II. Legal Standards Applied Here

We find that Defendant did not abuse its discretion in determining that it would offset Plaintiff's Plan benefit of $1,992.89 by $1,180.19 rather than $832.03. The record before the Court, including the plain language of the Plan itself, demonstrates that Plaintiff's proposed offset stems from an unreasonable reading of the Plan, while Defendant's calculations must be upheld because they are not "without reason, unsupported by substantial evidence or erroneous as a matter of law." Doroshow, 574 F.3d at 234.

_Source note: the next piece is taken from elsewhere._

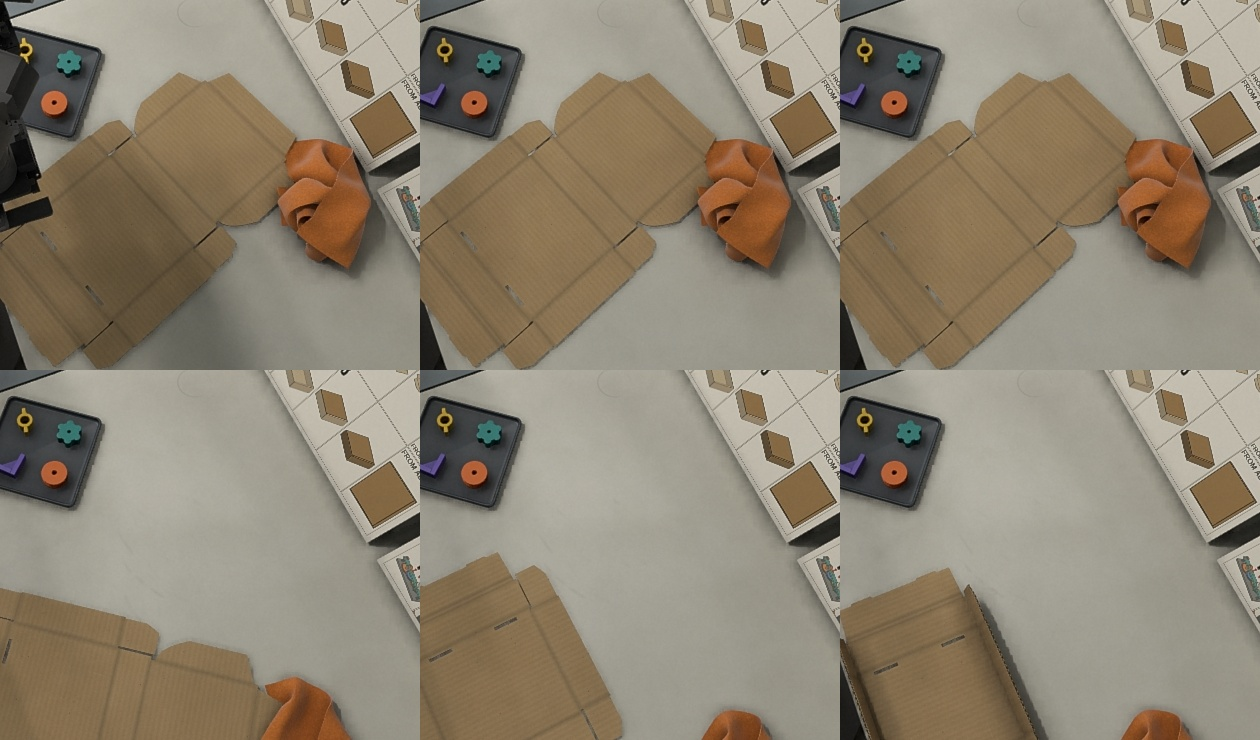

Plaintiff's insistence that "[h]is retirement was not early under the clear language of the . . . Plan" is nonsensical, given that Plaintiff is advocating an interpretation of the Plan that would presume for offset purposes that he was in fact penalized for taking early retirement from Verizon---the $832.03 estimate. (Pl. Br. at 19.) Under Verizon's "30 and Out" policy, with the benefit of the five-year window provision, Plaintiff retired without being penalized for retiring early and he was able to collect a full pension equivalent to a $1,387.24 monthly payment. The language of the Plan required Defendant to "disregard any additional years of service . . . credited . . . under a pension window provision" in offsetting the Verizon pension benefit from the Plan benefit, which it did by adjusting Plaintiff's monthly Verizon pension equivalent to discount it for the five-year window provision. (Plan at § 5.2(a)(iv); Retirement Plan for Employees of Local 827 I.B.E.W. Pension Application Information Worksheet.) There is absolutely no basis for Defendant to have adopted the $832.03 figure from the "Verizon Associate Pension Calculation Estimate" as the proper offset amount, because that figure is clearly labeled "Reduction for Early Retirement," and it is undisputed that Plaintiff did not suffer that reduction because he was not considered by either Verizon or Defendant to have taken an early retirement for purposes of either the Verizon pension benefit or the Local 827 Plan benefit.

We thus conclude that Defendant was reasonable in using the $1,387.24 figure as the starting point for determining the offset amount, because it represents the "actual amount of benefits received by the retiree." Ahearn v. Marsh & McLennan Co., Inc., 124 Fed.Appx. 118, 120 (3d Cir. 2005) (affirming plan administrator's construction of the term "Social Security benefit" within the meaning of a benefits offset provision). There is no evidence that the structural conflict of interest affected Defendant's calculation of Plaintiff's Plan pension benefit. Defendant is therefore entitled to summary judgment.


For the reasons stated supra, the Court will grant Defendant's motion for summary judgment, and deny Plaintiff's cross motion for summary judgment. The Court will issue an appropriate order and judgment.